The Conversation Prism by Brian Solis and Jesse Thomas

The Conversation Prism debuted in August 2008 to provide a visual representation of the true expansiveness of the Social Web and the conversations that define it. In this short time span, over one million people have crossed its path.

When Jesse Thomas of JESS3 and I initially mapped “the conversation,” we recognized that the act of categorizing social networks within a visually rich graphic would be momentary at best, demanding endless iterations in order to accurately document evolving and shifting online conversations as well as the communities that promote them.

My goal was to observe, analyze, dissect, and present the dynamics of conversations, how and where they transpired.

We’re proud to introduce version 2.0 of The Conversation Prism. We’re also excited to release a version that traverses the online realm into the real world with the release of a full color 18” x 24” poster to prominently display in the workplace, classroom, home office, or at events. Please visit www.theconversationprism.com for details, embed codes, and additional insights.

What follows is a detailed mission statement and instructional guide to help you successfully endeavor into the social world of online communication and relationships building.

The Eloquence of the Conversation Prism and Social Science

The inspiration for its inception derived from a consistent observation of top-down methodologies and practices of brands, professional and personal, employed to create a presence on the social Web. Simply stated, brands focused on building presences in the most popular communities without regard to how they would attract inhabitants and ultimately interact, let alone whether or not their core ambassadors were present.

The Conversation Prism suggested a reversal in this approach, instead inspiring a bottom-up strategy that promoted social research, mapping, and ethnography. This inceptive sociological fieldwork would change everything and provide the insight necessary to develop an enlightened and cultured Social Media program that could potentially humanize the brand and foster relationships and engender emissaries to carry goodwill across the social web.

You + Me + Mutual Value = <3

People aren’t lured into relationships simply because you cast the bait to reel them into a conversation.

Sincerity extends beyond the mere act of creating a profile on Twitter or forming a fan page on Facebook or a group on LinkedIn.
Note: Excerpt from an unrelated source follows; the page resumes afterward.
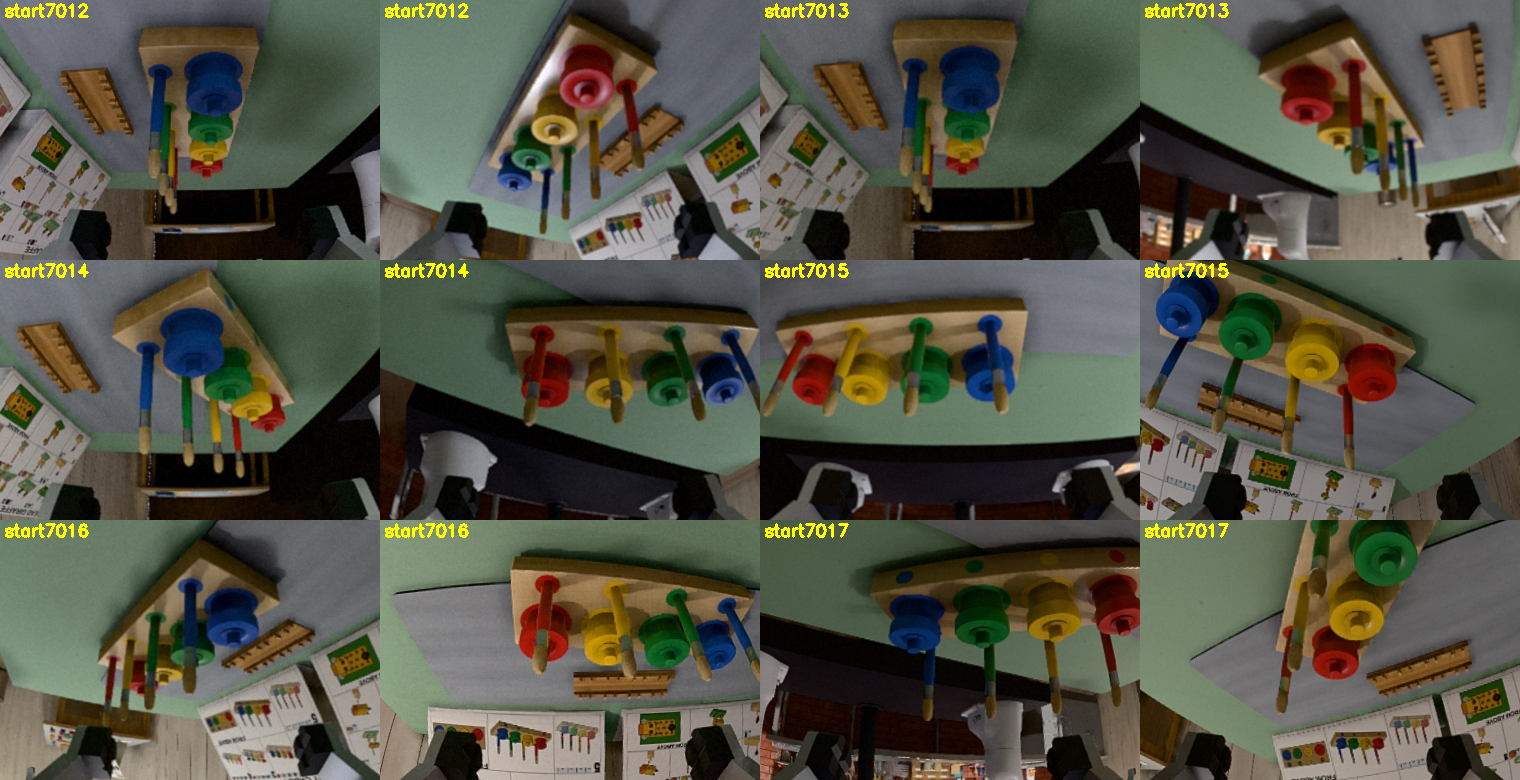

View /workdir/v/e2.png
The dual definition of transparency serves very different forms of both genuine and hollow separated by intent and impression. Relationships are measured in the value, action, and sentiment that others take away from each conversation. Talking “at” or responding without merit, intelligence, or quality grossly underestimates the people you’re hoping to befriend and influence.

If participation were this simple, then perhaps everyone would excel as a Social Media “expert.”

It’s the difference between community and a halfway house; one will flourish, while the other will shelter transients, never building a thriving citizenry.

Identifying connected communities and observing the themes and culture of each provide entrée into the personification necessary to foster a genuine and equal ecosystem for dialogue.

It’s about bringing information and solutions to people where they congregate before attempting to host their attention on our terms.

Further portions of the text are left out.